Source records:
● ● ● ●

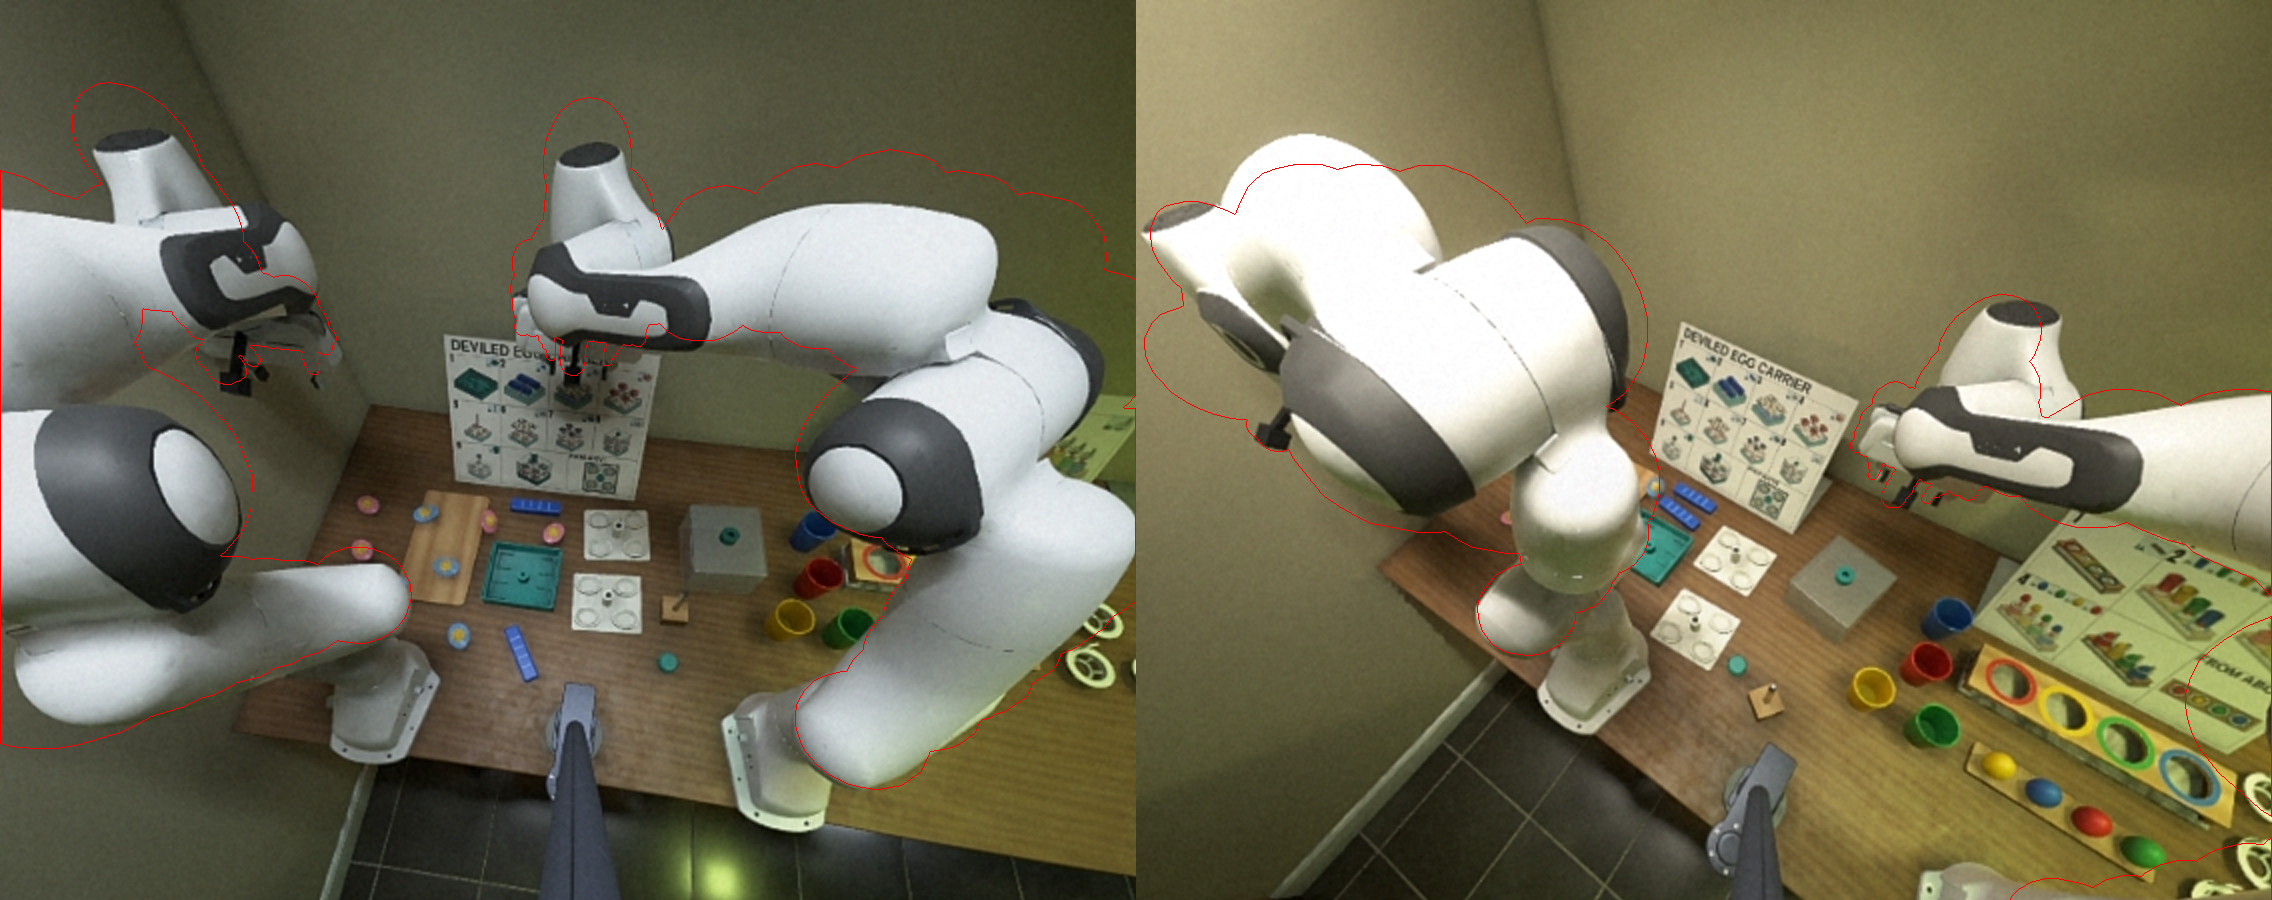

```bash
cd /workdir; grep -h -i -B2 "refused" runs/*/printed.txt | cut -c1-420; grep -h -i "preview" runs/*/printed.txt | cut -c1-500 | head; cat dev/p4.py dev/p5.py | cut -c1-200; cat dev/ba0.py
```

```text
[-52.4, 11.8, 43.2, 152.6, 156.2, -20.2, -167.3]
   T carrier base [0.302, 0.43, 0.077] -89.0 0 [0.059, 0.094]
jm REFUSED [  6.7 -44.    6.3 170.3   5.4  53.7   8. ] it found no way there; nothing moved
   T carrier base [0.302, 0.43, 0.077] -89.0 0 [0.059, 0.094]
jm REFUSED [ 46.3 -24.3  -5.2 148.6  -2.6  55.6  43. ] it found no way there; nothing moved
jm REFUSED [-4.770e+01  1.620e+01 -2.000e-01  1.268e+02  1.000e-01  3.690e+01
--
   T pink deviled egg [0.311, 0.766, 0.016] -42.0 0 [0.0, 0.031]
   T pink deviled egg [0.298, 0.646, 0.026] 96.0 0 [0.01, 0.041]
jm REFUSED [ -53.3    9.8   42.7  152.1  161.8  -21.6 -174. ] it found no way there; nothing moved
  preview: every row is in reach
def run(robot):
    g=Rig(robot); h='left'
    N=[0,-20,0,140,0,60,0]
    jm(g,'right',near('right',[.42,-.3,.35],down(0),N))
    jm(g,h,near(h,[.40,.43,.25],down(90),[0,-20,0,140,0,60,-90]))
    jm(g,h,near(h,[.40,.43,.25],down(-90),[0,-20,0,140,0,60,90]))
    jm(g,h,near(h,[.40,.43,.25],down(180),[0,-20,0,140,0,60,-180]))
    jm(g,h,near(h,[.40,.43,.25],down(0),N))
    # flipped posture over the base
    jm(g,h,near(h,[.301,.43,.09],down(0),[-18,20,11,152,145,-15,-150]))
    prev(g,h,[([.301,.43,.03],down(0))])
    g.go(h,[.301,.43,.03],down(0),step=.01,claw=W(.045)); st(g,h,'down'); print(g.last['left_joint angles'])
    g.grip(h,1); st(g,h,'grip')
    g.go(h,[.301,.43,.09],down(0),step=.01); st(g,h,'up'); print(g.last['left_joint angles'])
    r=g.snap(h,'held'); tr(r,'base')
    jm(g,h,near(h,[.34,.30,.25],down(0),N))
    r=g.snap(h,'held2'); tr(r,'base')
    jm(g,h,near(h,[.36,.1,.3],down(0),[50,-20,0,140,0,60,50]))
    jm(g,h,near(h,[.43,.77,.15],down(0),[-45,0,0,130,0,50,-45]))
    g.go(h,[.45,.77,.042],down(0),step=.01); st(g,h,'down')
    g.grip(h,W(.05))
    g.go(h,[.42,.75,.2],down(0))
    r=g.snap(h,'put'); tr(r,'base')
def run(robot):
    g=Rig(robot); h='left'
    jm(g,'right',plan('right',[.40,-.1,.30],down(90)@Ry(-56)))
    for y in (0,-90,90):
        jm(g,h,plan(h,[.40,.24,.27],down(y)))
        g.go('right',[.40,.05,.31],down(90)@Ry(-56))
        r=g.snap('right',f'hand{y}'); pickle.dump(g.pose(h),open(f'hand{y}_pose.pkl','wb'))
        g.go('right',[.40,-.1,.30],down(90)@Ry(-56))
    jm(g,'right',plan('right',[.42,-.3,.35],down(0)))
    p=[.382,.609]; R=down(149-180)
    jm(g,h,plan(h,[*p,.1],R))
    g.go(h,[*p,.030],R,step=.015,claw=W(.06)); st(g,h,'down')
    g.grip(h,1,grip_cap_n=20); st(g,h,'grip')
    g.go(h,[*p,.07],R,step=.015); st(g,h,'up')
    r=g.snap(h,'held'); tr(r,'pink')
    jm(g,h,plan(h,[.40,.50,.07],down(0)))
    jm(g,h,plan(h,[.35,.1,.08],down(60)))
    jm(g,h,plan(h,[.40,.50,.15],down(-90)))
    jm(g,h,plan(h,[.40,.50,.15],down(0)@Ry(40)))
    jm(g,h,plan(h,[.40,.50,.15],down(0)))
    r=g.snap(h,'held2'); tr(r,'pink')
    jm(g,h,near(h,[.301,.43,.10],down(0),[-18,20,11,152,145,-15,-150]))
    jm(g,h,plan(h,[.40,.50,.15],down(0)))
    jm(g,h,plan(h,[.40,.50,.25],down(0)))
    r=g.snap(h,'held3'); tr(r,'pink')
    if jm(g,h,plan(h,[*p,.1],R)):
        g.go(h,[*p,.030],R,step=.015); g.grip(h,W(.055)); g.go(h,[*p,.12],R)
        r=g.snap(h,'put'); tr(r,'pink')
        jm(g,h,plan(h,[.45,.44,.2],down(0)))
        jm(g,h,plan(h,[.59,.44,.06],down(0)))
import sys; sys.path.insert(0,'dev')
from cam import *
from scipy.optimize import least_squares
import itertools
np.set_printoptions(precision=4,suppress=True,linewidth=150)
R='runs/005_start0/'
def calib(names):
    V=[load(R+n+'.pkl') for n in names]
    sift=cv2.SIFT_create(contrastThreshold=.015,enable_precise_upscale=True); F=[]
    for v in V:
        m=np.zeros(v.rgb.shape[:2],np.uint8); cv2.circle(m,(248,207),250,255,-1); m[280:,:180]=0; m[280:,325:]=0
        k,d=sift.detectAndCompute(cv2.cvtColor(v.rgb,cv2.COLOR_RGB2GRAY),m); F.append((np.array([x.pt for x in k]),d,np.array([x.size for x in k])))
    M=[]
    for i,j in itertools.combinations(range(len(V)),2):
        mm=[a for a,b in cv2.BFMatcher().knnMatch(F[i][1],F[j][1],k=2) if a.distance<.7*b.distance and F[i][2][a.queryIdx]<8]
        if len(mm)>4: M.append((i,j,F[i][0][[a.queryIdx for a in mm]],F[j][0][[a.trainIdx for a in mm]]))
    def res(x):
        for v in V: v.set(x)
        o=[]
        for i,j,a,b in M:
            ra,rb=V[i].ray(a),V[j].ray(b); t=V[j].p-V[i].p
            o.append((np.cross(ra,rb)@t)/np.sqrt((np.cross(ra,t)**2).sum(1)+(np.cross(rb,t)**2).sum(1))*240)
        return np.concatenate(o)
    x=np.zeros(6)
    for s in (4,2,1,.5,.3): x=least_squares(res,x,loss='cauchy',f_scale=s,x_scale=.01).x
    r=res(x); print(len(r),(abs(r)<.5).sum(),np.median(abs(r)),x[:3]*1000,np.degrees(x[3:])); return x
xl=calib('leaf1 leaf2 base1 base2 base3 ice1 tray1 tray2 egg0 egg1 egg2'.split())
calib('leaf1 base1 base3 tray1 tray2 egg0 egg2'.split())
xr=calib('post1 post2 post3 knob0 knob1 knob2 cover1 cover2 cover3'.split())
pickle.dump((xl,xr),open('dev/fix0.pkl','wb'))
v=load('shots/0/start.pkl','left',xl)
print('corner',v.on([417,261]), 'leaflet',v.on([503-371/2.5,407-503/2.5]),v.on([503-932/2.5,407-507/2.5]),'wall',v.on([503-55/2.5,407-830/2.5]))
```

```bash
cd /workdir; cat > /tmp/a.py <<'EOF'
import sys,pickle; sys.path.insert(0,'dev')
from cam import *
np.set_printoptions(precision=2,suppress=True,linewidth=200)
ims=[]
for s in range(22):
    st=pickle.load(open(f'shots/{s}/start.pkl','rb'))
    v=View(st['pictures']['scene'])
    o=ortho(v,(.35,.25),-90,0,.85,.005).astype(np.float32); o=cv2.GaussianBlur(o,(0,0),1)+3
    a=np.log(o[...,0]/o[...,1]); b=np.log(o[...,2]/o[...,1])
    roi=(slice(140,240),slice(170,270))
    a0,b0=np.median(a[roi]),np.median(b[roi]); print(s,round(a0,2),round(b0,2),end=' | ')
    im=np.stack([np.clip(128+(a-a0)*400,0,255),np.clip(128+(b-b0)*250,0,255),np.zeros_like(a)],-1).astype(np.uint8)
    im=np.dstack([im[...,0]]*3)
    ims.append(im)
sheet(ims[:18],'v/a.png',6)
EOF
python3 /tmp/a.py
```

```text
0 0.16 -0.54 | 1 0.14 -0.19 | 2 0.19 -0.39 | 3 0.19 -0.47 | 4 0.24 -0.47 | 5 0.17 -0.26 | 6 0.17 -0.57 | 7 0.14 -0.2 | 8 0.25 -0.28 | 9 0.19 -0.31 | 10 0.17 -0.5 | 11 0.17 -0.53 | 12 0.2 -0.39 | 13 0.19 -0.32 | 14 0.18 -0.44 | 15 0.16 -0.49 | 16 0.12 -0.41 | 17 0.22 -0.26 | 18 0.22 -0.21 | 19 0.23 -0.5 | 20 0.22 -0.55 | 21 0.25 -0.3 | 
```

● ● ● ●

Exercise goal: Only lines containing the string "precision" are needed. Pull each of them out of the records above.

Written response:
np.set_printoptions(precision=4,suppress=True,linewidth=150)
np.set_printoptions(precision=2,suppress=True,linewidth=200)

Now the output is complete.